A total of 219,635 residential units in 20,919 co-owned buildings across Cyprus are affected by legislation advanced in August 2023 under the title “Co-owned Buildings Management and Related Matters Law of 2023”, according to data from the Land Registry Department to be presented to the Parliamentary Interior Committee today.
The island has 14,208 registered co-owned buildings representing 159,659 residential units, mainly apartments, and 6,711 unregistered co-owned buildings representing 59,976 units, according to the Land Registry figures.
Nicosia holds the largest number of registered co-owned buildings at 4,927, representing 53,553 units, whilst Larnaca has the fewest at 898, representing 9,895 units.
For unregistered co-owned buildings, Nicosia also leads with 2,297 buildings representing 19,688 units, whilst Larnaca has 758 unregistered buildings representing 6,865 units.
In total, Nicosia has 7,224 co-owned buildings representing 73,241 units, whilst Famagusta has 1,832 co-owned buildings representing 19,266 units.
The numbers are critical for District Local Government Organisations (DLGOs) as they assess whether assuming management of co-owned buildings would cause losses, given the need to hire additional staff to carry out the work, according to the Land Registry.
At the last Interior Committee session where the bill is being discussed, Nicosia DLGO President Constantinos Yiorkadjis, speaking on behalf of his colleagues, said the Interior Ministry didn’t consult with DLGOs before assigning them responsibility for managing co-owned buildings.

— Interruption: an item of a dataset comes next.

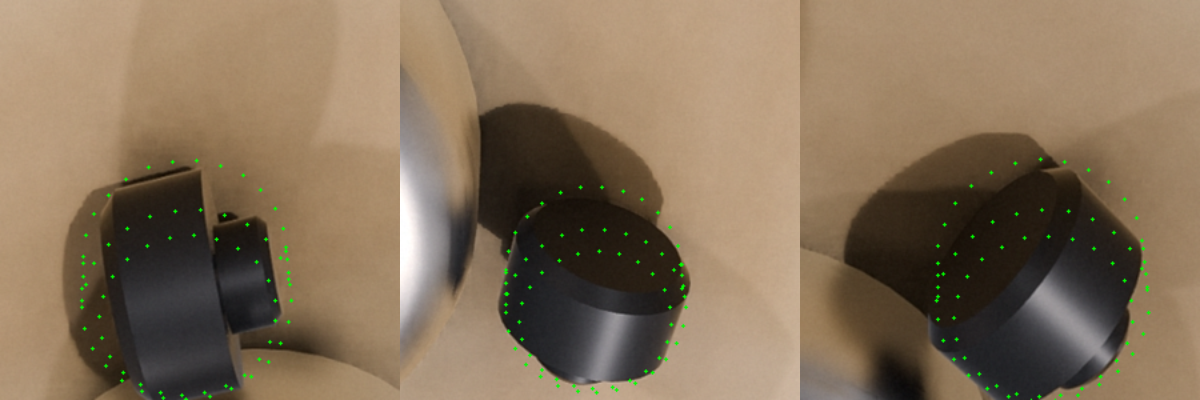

Meetings were subsequently held with relevant Interior Ministry departments and DLGO presidents, with the latter requesting a feasibility study on DLGOs assuming the competency and operating a Registration and Supervision Service for Co-owned Building Management Committees, according to the Land Registry.
The department prepared the study, which includes calculations of required staff per district and cost estimates of employee salaries against reciprocal fees to determine whether fees are sufficient for service operation. The study also calculated fees based on the proposal to calculate them by number of residential units.

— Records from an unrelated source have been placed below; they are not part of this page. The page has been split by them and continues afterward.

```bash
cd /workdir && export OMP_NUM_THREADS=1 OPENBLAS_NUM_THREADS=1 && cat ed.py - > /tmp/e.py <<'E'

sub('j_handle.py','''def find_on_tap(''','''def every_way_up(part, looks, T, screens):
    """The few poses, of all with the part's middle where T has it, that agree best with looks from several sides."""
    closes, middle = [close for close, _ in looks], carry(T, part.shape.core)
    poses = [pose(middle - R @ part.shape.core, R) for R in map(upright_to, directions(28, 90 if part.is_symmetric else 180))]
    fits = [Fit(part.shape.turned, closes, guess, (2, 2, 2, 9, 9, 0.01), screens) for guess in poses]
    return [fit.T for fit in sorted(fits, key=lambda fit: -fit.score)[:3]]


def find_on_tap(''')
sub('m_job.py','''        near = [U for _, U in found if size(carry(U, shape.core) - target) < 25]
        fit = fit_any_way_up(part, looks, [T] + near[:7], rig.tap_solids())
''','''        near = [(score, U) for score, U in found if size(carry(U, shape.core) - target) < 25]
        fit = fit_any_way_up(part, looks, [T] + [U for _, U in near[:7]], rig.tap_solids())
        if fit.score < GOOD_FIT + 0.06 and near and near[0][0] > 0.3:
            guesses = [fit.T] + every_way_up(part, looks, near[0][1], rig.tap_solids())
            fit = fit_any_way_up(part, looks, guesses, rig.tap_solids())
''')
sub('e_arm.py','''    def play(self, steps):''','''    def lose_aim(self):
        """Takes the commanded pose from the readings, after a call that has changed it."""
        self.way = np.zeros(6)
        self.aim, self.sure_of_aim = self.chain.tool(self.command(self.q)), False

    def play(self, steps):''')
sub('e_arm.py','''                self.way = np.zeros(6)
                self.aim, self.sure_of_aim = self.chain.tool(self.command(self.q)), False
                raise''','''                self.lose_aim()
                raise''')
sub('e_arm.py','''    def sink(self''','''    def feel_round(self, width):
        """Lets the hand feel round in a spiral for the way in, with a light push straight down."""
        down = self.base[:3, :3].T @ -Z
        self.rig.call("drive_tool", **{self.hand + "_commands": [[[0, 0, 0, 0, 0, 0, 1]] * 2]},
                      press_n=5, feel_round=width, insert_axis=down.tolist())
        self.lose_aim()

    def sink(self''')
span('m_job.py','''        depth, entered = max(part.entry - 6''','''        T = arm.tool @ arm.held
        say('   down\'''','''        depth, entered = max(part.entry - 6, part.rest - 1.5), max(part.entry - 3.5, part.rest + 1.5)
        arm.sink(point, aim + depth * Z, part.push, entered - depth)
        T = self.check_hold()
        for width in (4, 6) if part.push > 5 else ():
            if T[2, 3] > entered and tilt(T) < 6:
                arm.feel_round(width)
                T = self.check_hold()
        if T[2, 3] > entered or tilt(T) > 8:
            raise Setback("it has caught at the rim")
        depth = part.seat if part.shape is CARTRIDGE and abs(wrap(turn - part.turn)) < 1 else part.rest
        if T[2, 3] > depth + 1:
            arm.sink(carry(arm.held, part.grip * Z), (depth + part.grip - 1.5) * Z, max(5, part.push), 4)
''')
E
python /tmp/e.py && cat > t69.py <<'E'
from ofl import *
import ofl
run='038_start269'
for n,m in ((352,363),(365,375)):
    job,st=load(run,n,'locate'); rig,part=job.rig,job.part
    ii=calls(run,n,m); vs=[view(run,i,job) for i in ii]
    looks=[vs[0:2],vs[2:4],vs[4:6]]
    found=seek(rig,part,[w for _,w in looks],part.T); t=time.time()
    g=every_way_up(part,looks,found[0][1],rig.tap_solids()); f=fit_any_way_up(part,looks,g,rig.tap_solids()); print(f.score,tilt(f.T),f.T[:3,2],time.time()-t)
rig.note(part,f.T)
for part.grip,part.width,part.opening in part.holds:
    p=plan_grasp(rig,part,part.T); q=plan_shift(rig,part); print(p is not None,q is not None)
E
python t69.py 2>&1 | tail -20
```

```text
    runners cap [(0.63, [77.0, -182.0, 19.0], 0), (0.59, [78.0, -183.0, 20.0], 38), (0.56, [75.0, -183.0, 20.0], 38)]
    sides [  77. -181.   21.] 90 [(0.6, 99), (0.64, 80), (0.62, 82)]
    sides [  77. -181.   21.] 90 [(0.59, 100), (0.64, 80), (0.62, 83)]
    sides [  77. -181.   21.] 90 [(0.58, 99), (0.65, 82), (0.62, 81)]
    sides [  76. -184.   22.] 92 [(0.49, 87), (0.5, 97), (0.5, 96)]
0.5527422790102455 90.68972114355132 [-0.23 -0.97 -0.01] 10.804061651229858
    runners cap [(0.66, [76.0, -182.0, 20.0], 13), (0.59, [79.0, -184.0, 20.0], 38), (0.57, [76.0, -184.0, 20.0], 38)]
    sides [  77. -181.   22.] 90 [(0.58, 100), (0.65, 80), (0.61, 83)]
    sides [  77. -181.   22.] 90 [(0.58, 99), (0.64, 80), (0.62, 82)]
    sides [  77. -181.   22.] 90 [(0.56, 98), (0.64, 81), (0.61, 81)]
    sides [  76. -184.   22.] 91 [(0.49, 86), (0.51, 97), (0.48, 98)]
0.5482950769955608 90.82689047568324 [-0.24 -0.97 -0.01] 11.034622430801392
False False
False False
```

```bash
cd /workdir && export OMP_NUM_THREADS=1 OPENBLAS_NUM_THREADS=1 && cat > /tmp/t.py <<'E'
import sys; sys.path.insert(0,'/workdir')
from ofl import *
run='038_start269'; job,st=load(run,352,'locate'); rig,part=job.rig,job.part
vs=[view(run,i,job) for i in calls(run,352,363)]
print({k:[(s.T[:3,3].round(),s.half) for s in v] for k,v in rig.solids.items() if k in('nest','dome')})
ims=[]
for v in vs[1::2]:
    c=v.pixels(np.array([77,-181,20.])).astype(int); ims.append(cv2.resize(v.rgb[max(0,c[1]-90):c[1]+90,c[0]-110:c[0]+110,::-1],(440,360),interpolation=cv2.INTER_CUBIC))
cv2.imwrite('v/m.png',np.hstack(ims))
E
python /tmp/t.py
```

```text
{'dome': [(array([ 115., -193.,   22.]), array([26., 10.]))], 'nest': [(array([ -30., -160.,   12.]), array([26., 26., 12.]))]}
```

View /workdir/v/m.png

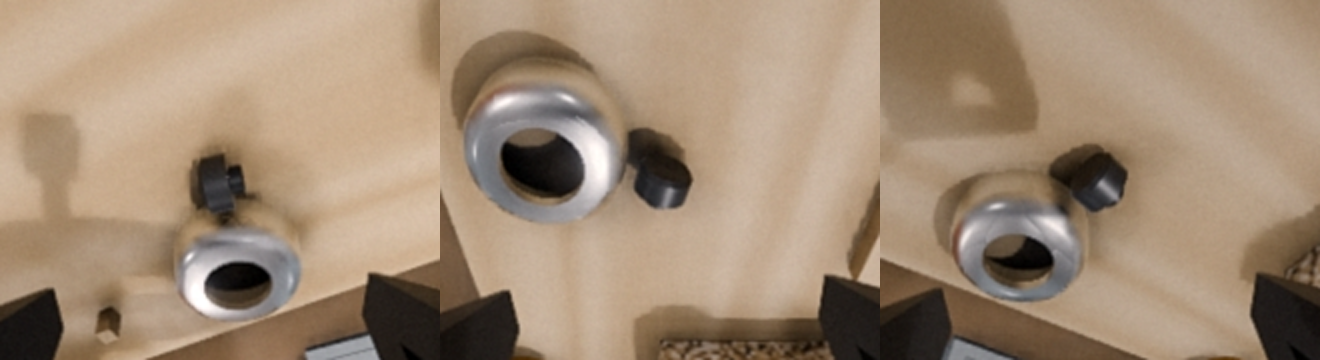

The Land Registry recommends basing registration and management committee appointment charges on the number of units in each development.
Under the proposed legislation, DLGO assume the Registration and Supervision Service for Co-owned Building Management Committees. Buildings with five or more units are considered co-owned, with the vast majority being apartments, though some are organised housing complexes.
The DLGOs set out their positions in a letter sent to the Interior Minister and copied to the Interior Committee, which lists the following responsibilities DLGOs would assume for establishing and operating management committees for all co-owned buildings: registration of management committees and maintaining a register, supervising management committee operations, resolving personal disputes between co-owners, and imposing administrative fines on management committees and/or owners.
The original bill proposed establishing a Registration Council to handle co-owned building management issues, which the Interior Ministry rejected, deciding instead to transfer the competency to local authorities.
Municipalities reacted strongly to assuming this responsibility, leading to consultations with the Union of Municipalities.
“We understand you had proceeded with consultations with the Union of Municipalities. The Temporary Coordinating Councils responsible for preparing the District Organisations could have been informed and this didn’t happen,” the DLGOs stated in their letter to the Interior Ministry.
With the local government reform and transfer of licensing competencies to DLGOs , the Interior Ministry decided to transfer co-owned building management competency to DLGOs .
DLGOs didn’t participate in drafting the bill or in the public consultation, as it was already prepared before their creation. DLGOs were first called to Parliament to discuss the matter on 25 November 2024. When the bill was discussed at the Interior Committee session on 25 September 2025, no DLGOs attended.
Yiorkadjis considers registration and supervision of management committee operations unrelated to DLGO competencies and therefore should not be transferred to them.
Carrying out the work requires creating a new service within DLGOs staffed by large numbers of people given the very large number of co-owned buildings in the capital, who must have experience in the subject, which isn’t provided for in DLGO structure.
Fees provided in the bill are minimal and disproportionate to operational and other costs DLGOs would bear for establishing the new service, and it must be considered that they are self-financing organisations.
For these and other reasons, DLGOs declare themselves unready to assume the specific service.
During the last Interior Committee session, DLGOs requested an extension for consultation. They also indicated it makes no sense to request assuming competencies without a feasibility study on fee reciprocity, structure, office housing, software with specific workflow, and preparation for assuming duties, stressing that DLGOs cannot meet the requirements of this management as they stand today.
Today’s session will reveal whether DLGOs and the Interior Ministry have reached agreement to advance the bill approval process.